De energietransitie en de energierekening
De twee grafieken hiernaast tonen de ontwikkeling van de consumentenprijzen voor elektriciteit in Duitsland (2006 tot en met 2019) en de consumentenprijzen voor elektriciteit in de rest van Europa in 2017, met wijzigingspercentages ten opzichte van 2007. Alle figuren in dit stuk zijn te vergroten door ze aan te klikken.
Aan de hand van onder meer deze kale feiten bespreek ik de ontwikkelingen in de Duitse elektriciteitsmarkt en probeer ik te bepalen wat we op basis van de Duitse situatie kunnen claimen over de (on)wenselijkheid van het Nederlandse beleid om- net als in Duitsland – fors in te zetten op wind- en zonnestroom.

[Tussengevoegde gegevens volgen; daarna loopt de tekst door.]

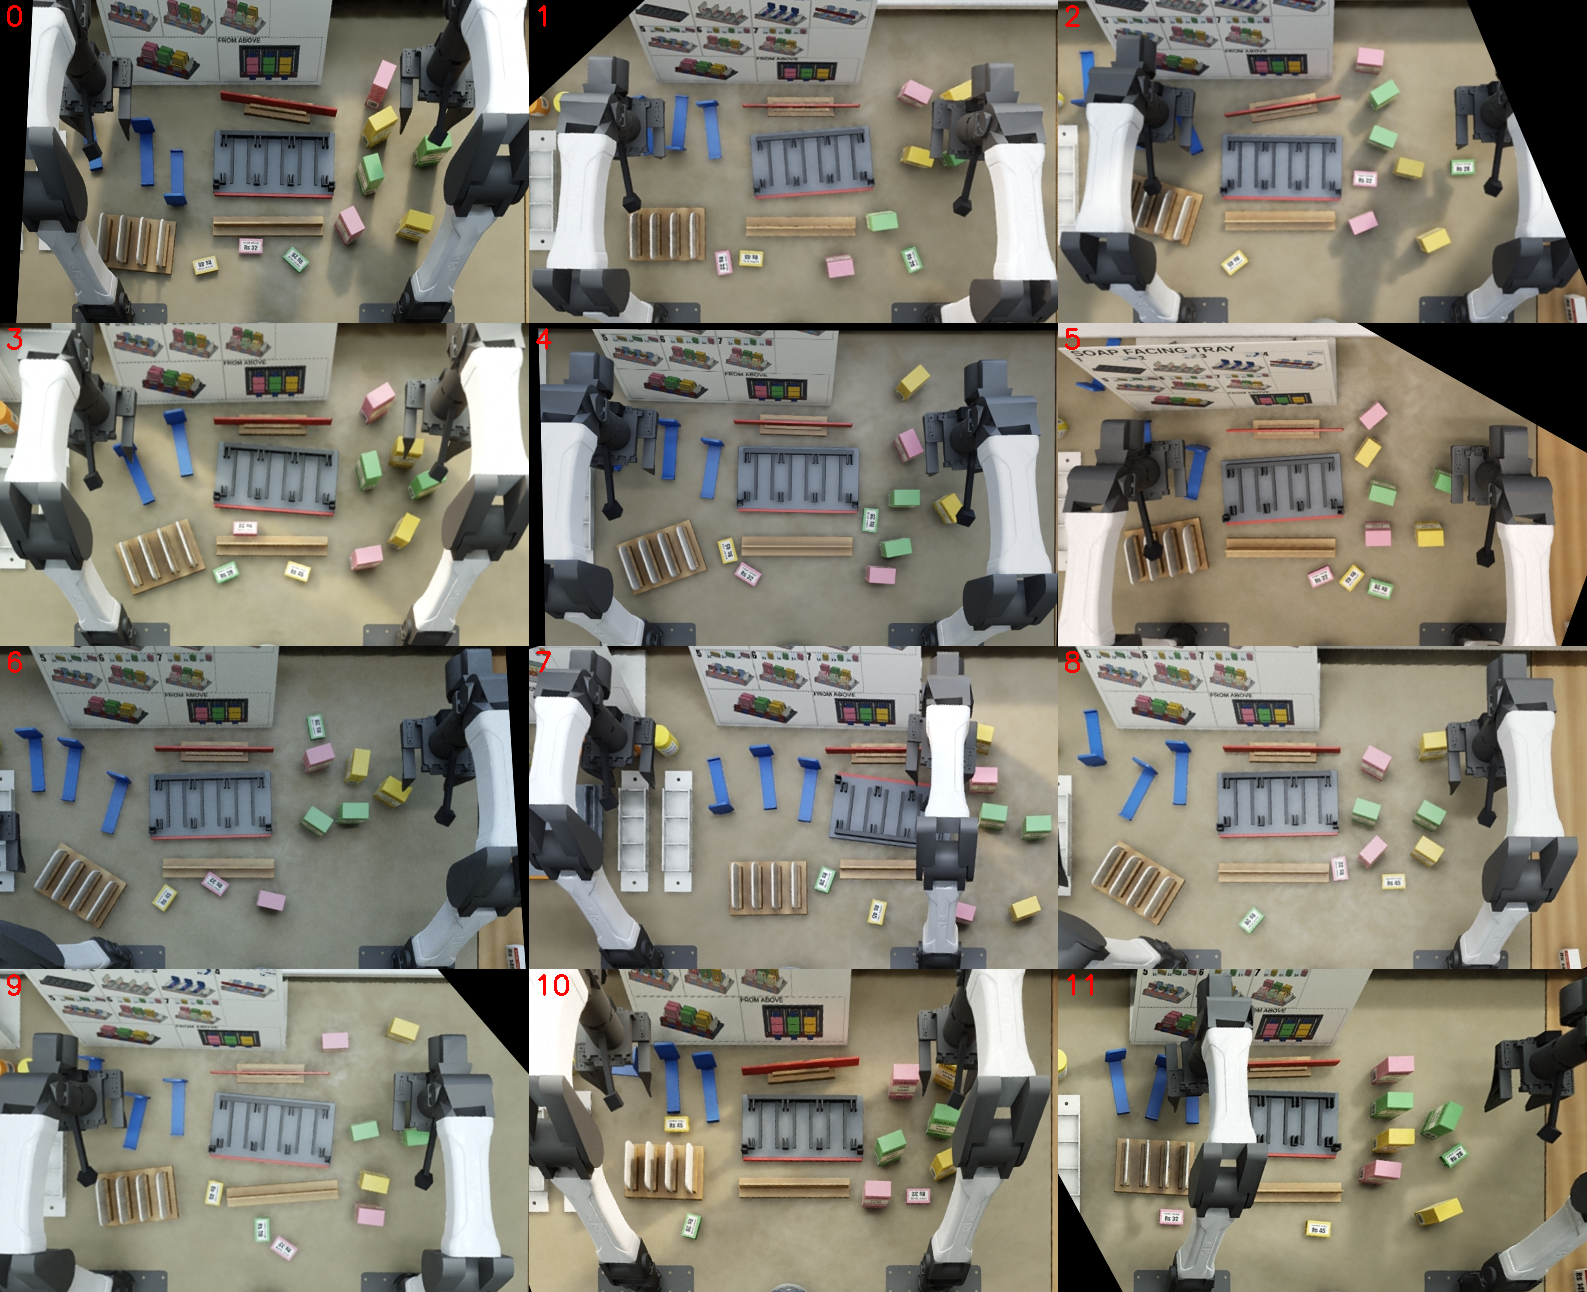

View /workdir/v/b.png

De stralende olifant in de kamer
Het versneld sluiten van alle kerncentrales heeft een niet te negeren impact op de (kosten)effectiviteit van het Duitse klimaatbeleid. Een beschouwing van de Energiewende tot nu toe en de uitdagingen waarvoor Duitsland nu staat en eenzelfde beschouwing over de Franse elektriciteitsproductie die sterk leunt op kernenergie.
Wat kost Duitse stroom zonder wind en zon?
Als de hypothese is dat elektriciteit in Duitsland onbetaalbaar is dankzij het grote aandeel wind- en zonnestroom, is de eerste stap om te bepalen wat elektriciteit in Duitsland zou (kunnen) hebben gekost zonder de Energiewende.
In figuur 1 kunnen we voor 2019 aflezen dat in Duitse consumenten voor elke verbruikte kilowattuur 6,41 eurocent aan renaweble surcharge betalen. Dit is heffing waaruit de Duitse overheid de subsidies hernieuwbare energie bekostigd. Van de kilowattuurprijs van 30,22 eurocent per kilowattuur (vanaf nu ct/kWh) blijft na aftrek van deze duurzame heffing 23,81ct/kWh over.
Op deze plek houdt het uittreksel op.